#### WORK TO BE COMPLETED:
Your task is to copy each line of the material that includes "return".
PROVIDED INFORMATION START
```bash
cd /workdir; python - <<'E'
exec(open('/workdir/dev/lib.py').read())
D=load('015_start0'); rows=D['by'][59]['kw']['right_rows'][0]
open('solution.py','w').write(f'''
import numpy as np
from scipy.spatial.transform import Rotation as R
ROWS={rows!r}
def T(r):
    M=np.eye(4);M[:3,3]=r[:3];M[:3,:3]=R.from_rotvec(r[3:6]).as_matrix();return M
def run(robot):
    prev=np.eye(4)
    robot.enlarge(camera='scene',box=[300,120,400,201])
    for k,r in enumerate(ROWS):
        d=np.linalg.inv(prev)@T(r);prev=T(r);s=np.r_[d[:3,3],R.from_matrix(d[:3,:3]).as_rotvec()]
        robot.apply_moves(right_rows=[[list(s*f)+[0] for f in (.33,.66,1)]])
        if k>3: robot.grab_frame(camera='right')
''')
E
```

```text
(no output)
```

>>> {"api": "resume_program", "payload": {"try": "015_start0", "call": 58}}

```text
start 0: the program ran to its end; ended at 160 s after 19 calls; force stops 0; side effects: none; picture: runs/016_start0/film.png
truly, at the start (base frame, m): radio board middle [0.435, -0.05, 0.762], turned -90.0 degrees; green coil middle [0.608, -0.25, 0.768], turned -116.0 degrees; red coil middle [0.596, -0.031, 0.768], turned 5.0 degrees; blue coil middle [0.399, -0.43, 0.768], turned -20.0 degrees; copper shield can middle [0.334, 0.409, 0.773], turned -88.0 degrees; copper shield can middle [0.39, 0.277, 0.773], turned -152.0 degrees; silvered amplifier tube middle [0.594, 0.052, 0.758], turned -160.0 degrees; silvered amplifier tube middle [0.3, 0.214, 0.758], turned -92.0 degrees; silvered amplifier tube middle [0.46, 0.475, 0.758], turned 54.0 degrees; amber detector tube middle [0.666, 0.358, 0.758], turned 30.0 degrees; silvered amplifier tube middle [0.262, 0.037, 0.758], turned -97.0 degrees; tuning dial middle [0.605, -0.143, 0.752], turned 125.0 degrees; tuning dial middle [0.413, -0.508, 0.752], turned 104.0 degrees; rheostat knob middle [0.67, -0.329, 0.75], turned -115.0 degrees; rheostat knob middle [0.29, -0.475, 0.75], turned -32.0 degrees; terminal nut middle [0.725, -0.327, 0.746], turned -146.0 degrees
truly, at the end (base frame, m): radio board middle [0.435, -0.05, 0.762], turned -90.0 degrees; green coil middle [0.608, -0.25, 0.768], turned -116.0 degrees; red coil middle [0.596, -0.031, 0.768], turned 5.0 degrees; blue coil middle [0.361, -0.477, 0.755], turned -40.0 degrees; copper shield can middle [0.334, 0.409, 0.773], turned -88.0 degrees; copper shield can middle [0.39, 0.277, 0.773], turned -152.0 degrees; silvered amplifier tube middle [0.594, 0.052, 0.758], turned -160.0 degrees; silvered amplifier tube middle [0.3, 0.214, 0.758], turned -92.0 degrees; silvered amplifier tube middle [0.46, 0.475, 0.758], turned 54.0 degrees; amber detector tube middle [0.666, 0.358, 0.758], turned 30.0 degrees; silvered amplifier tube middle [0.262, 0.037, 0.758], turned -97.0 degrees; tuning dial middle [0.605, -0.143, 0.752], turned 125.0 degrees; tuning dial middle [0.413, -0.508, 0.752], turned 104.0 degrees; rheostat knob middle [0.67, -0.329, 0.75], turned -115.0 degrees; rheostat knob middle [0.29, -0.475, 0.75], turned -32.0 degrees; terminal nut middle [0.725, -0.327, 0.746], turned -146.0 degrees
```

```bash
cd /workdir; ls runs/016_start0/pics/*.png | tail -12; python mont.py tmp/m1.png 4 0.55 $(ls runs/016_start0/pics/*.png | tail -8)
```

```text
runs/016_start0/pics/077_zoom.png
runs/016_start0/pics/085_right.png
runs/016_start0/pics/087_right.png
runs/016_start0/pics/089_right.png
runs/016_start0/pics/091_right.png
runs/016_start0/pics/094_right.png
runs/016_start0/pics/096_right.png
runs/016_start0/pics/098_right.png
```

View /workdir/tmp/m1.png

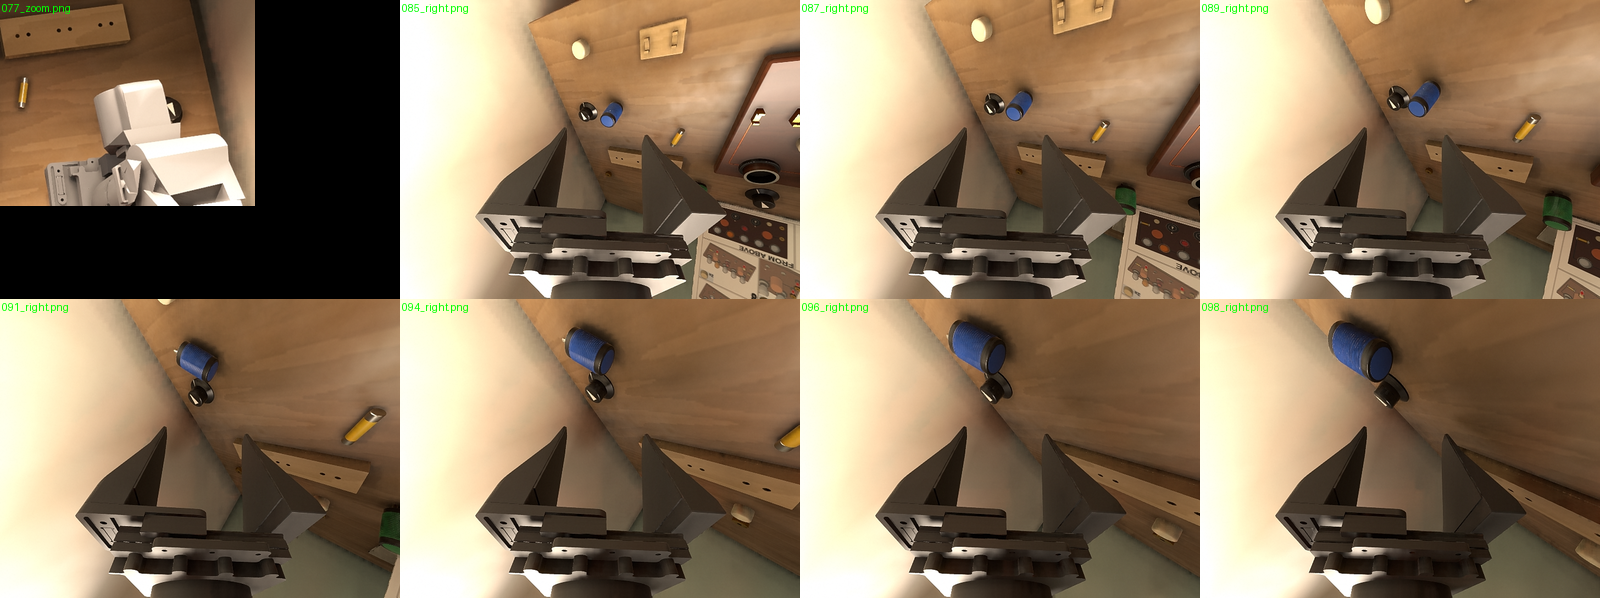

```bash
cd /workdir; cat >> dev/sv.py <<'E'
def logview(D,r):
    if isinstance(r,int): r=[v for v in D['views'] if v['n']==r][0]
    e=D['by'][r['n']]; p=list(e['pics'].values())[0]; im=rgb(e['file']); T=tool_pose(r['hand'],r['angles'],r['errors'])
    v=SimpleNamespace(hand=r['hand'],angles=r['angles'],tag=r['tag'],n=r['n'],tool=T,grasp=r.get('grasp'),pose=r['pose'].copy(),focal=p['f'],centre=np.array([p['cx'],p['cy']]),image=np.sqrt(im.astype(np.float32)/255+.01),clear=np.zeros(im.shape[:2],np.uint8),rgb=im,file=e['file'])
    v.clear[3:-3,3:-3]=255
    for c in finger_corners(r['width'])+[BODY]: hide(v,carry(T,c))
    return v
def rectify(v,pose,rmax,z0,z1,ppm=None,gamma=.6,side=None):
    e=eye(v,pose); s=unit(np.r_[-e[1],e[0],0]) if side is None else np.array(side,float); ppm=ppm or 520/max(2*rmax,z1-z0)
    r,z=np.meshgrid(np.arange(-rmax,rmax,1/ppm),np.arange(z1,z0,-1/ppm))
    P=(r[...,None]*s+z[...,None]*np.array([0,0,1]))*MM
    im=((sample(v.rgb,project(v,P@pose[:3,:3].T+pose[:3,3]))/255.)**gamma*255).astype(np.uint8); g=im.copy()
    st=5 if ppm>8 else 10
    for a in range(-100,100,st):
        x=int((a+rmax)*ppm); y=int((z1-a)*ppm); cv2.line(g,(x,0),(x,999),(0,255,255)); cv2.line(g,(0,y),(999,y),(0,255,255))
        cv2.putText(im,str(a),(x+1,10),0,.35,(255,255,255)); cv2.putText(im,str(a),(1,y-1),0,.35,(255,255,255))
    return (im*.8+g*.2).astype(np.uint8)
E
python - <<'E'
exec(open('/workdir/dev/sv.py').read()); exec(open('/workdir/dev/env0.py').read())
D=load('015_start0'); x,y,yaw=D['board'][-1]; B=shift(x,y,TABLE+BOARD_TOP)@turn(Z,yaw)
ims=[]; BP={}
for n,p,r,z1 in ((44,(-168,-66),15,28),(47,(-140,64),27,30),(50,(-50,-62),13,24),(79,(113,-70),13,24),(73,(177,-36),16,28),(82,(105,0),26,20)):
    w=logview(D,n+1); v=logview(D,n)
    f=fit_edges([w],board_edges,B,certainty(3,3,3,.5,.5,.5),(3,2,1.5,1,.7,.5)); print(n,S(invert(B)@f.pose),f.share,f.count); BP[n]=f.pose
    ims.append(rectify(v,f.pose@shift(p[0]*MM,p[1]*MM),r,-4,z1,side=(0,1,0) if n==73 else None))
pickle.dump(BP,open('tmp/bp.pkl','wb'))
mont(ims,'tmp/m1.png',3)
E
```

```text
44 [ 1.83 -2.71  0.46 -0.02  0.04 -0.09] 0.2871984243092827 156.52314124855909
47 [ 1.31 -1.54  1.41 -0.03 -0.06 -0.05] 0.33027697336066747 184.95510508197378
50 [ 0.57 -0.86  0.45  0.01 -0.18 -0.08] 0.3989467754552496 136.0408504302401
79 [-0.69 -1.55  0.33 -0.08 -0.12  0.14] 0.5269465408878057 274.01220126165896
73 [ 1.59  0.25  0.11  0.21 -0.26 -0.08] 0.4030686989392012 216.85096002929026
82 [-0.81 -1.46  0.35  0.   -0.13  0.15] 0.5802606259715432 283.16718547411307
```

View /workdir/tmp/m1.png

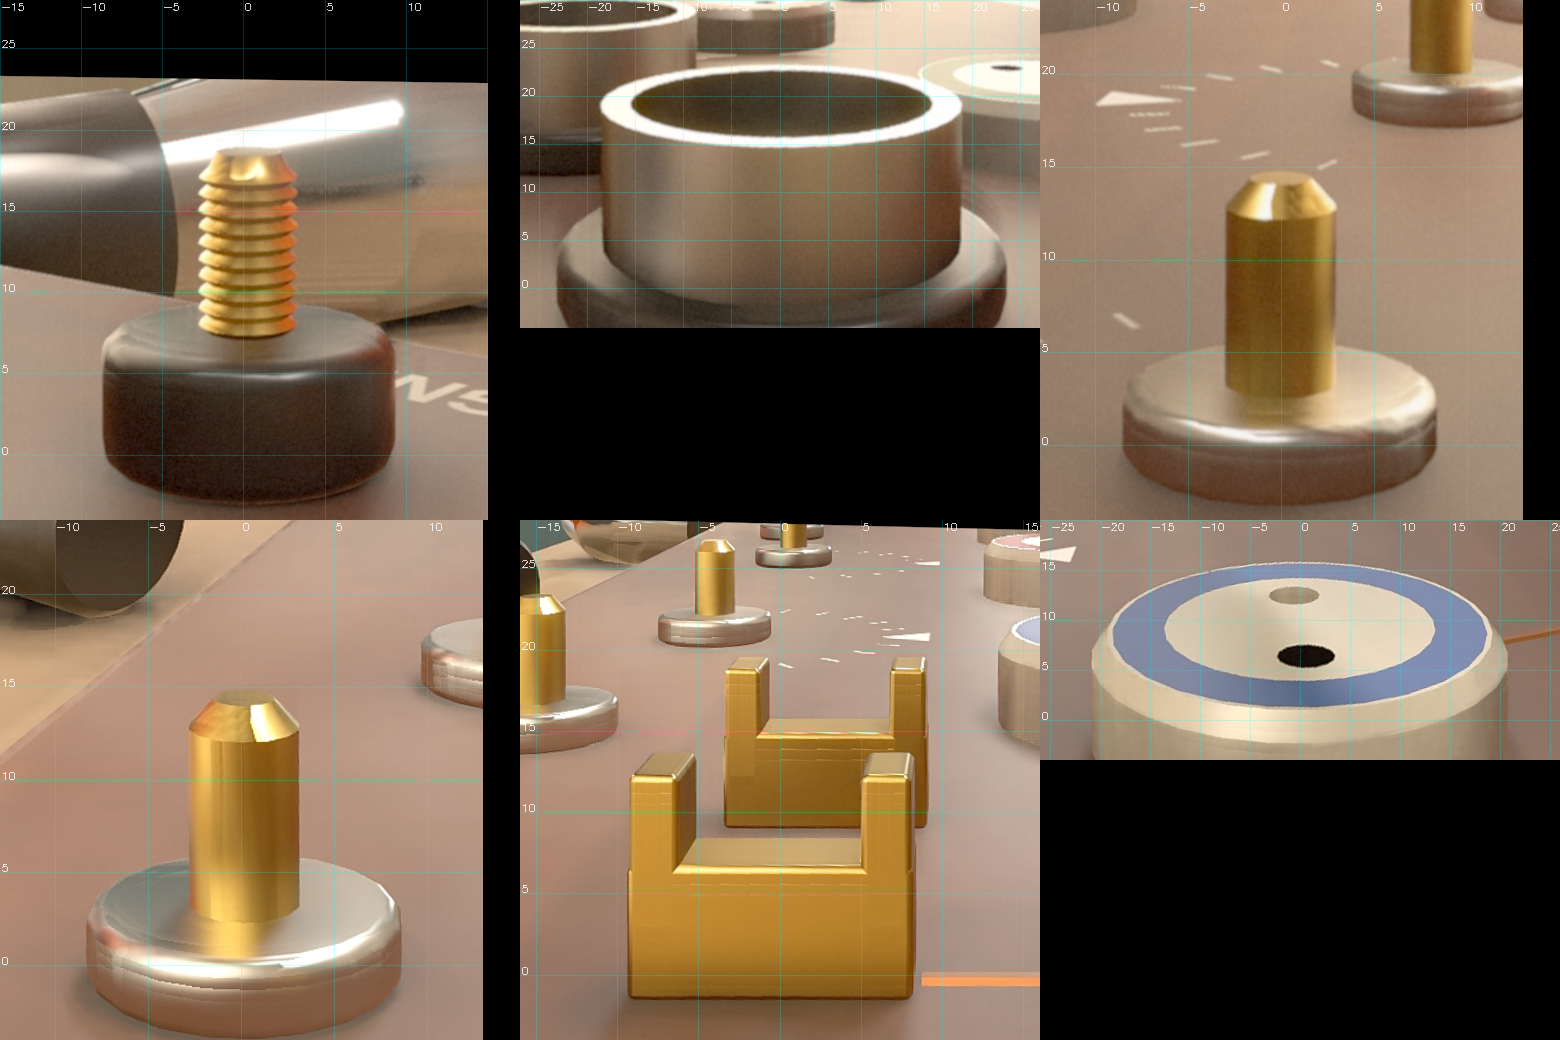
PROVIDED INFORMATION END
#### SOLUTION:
    M=np.eye(4);M[:3,3]=r[:3];M[:3,:3]=R.from_rotvec(r[3:6]).as_matrix();return M
    return v
    return (im*.8+g*.2).astype(np.uint8)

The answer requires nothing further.